The Duchess of Sussex’s tone-deaf lifestyle show vibrates with vacuous joylessness – and is packed with useless information that will take a long, long time to remove from your head
It begins with bees. Because, yes, bees are aspirational signifiers of the good life. And yes, bees make beautiful honey for, say, stirring into a sun tea (that would be tea steeped in California sunshine for approx three to four hours) or drizzling into a “beautiful on the inside” cake (which, as far as I can make out, is a Victoria sponge.) But the Duchess of Sussex, who only started beekeeping a year ago but already has “good vibes for good hives”, also sees them as a reminder to do something that scares you a little bit. Like, say, making a tone-deaf lifestyle show in a $8m (£6.3m) Montecito farmhouse while the US and beyond goes to hell in a handcart. “I’m trying to stay in the calm of it because it’s beautiful to be this connected,” she whispers in a low tone, so as not to spook the bees.

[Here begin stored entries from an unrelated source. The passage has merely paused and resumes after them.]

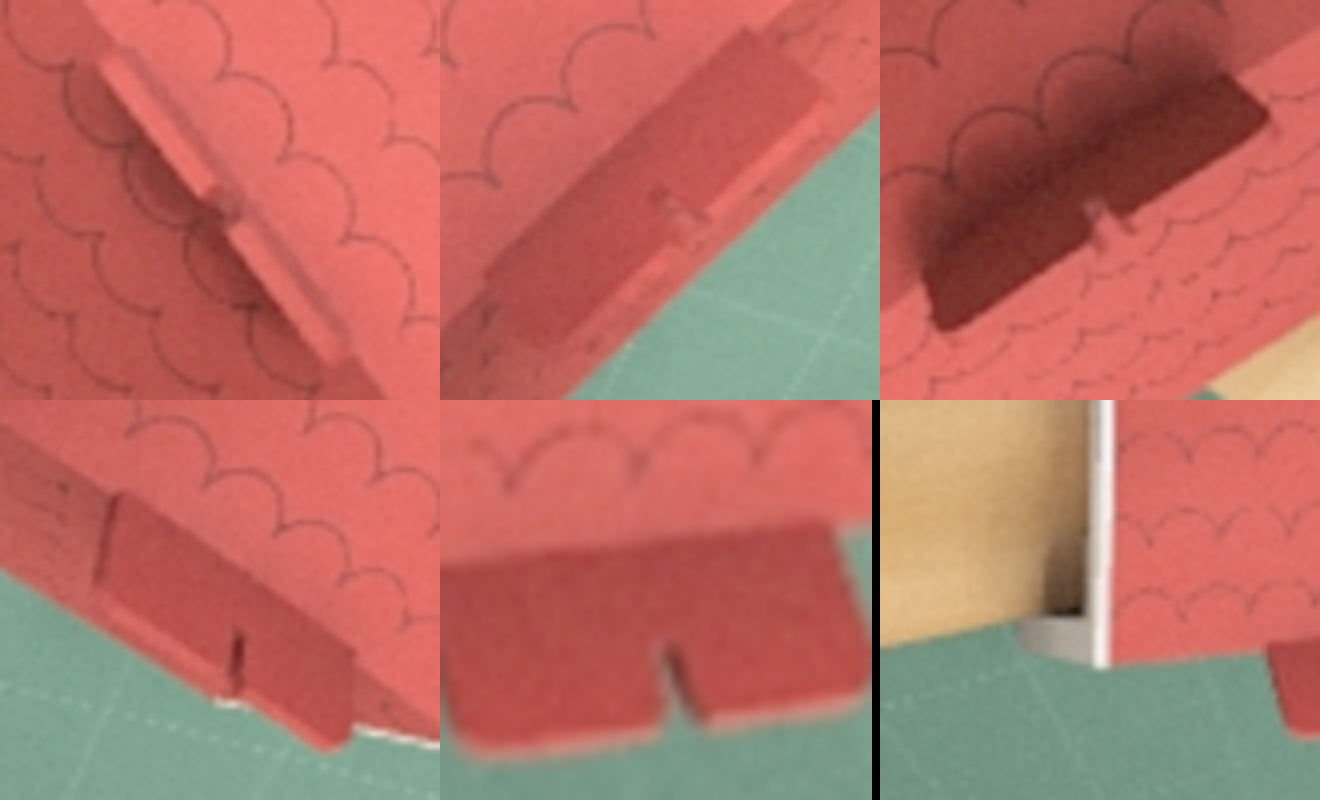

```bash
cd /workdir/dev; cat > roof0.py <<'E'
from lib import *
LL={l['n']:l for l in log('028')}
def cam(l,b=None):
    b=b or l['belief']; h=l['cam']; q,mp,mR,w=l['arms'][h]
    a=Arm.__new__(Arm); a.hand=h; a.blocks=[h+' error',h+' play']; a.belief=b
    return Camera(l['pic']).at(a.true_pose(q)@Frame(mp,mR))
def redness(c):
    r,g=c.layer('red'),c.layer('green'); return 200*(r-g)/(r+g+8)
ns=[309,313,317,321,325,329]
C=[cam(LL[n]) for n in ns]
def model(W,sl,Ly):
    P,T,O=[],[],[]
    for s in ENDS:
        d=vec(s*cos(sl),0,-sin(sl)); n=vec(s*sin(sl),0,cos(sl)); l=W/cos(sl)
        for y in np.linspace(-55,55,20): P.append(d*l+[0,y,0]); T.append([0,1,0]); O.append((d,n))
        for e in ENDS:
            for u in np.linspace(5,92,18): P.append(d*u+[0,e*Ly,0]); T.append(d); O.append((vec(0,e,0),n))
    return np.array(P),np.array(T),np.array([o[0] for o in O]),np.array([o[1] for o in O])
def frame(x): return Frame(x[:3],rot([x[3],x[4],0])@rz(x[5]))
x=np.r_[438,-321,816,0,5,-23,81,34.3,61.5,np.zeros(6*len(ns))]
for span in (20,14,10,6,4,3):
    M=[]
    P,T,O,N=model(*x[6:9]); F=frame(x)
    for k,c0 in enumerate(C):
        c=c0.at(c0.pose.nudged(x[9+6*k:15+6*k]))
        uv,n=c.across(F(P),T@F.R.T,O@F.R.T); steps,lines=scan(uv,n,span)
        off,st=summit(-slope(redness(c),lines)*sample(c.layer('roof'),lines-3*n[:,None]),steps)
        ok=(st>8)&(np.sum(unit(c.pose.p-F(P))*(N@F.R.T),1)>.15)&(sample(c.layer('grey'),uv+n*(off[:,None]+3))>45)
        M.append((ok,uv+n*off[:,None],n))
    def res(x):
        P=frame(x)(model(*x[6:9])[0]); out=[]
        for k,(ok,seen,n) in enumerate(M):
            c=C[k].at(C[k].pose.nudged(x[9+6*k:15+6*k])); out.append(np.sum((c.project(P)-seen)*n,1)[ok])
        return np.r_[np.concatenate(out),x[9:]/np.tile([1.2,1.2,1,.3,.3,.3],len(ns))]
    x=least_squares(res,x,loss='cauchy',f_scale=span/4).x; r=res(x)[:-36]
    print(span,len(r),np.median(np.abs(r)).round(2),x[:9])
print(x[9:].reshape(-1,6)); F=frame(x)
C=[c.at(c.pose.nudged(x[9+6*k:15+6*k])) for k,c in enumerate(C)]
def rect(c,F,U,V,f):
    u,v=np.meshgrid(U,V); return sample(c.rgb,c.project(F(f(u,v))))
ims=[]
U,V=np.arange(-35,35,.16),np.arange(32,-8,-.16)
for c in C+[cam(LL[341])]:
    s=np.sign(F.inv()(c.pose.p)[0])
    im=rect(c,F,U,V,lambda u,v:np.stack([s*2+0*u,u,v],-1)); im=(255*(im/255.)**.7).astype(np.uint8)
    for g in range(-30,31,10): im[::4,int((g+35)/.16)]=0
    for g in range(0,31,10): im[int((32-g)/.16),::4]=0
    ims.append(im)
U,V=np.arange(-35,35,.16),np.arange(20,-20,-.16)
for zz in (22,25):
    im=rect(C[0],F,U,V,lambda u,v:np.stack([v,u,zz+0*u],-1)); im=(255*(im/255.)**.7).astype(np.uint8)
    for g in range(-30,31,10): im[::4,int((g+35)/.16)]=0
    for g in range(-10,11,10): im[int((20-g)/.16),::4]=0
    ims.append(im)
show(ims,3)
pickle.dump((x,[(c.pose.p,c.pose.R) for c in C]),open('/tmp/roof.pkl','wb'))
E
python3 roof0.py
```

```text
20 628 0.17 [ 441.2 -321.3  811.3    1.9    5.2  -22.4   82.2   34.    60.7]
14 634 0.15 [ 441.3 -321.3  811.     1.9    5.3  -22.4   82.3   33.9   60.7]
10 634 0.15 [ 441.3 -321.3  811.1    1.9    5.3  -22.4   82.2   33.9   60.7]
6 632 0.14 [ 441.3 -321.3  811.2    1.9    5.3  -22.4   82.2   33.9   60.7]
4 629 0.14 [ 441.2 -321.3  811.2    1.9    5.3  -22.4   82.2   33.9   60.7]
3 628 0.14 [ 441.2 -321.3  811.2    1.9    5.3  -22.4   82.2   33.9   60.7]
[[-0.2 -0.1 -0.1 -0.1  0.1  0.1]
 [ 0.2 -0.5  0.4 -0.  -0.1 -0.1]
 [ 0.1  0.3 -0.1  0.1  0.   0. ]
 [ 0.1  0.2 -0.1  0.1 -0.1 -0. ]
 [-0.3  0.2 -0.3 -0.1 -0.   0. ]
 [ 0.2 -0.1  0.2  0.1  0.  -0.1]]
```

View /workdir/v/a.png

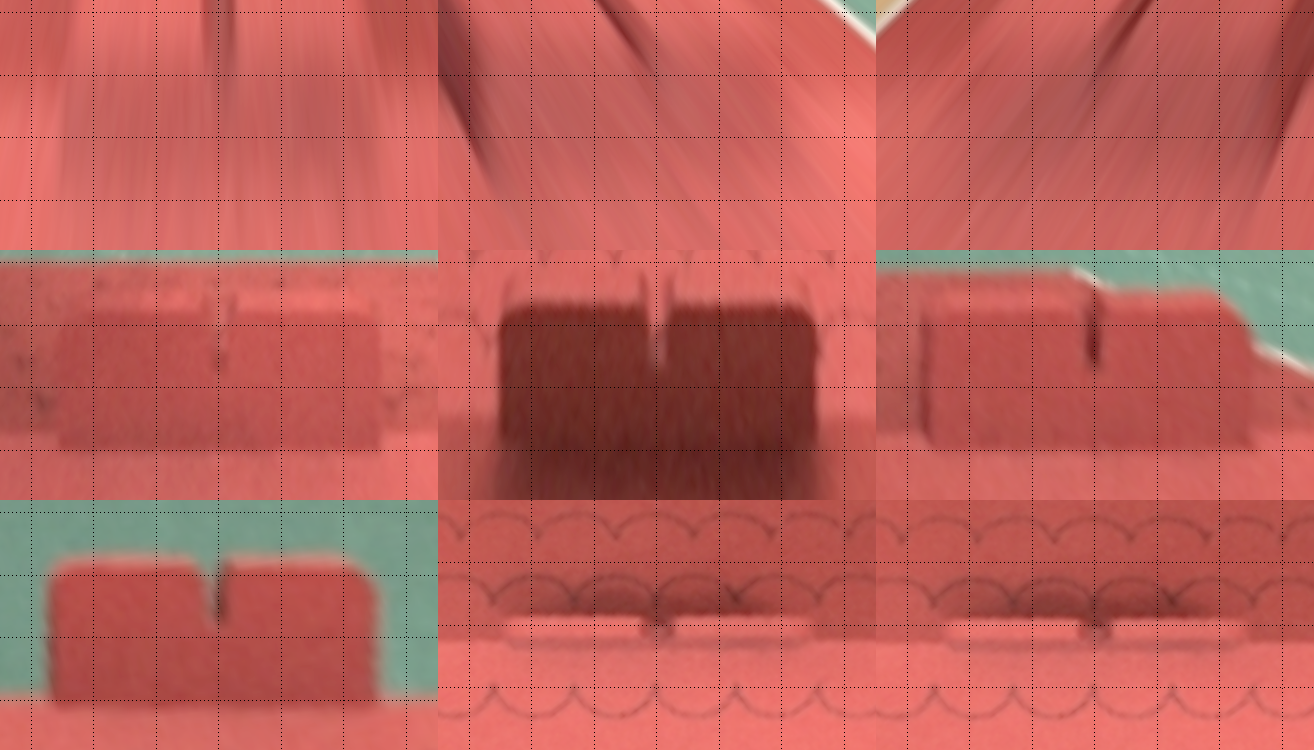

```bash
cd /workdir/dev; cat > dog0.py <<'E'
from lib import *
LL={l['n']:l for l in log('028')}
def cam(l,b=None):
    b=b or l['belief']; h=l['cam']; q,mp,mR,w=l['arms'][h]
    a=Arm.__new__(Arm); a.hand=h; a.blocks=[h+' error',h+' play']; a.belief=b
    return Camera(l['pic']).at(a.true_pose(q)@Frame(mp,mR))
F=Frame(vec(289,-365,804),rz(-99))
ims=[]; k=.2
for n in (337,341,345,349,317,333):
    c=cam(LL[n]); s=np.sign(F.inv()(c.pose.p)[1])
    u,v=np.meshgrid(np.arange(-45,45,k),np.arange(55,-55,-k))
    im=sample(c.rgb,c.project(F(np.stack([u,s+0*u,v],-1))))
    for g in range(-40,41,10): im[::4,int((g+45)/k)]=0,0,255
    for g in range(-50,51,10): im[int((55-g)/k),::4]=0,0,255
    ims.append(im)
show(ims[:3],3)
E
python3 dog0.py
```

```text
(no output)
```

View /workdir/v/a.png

Or, indeed, her viewers, who find themselves at the deflating juncture where we can finally judge to our heart’s content the contemporary curio that is With Love, Meghan. Do we really need to though? Gazillions of words, many of them predictably hateful, have already been spewed on what it is actually about, based on the two-minute trailer alone. Is Meghan the ultimate tradwife? A domestic goddess in the wink-wink Nigella vein (if only!)? A fake flaunting her wealth? Is it a cynical money-making exercise (Netflix reportedly paid the Sussexes £78m for their overall deal)? A right-on sister who genuinely cares about diversity? An estranged royal suffering from an incurable case of earnestness? Or, as the New York Times dubbed her, is she “the millennial Martha Stewart of Montecito”?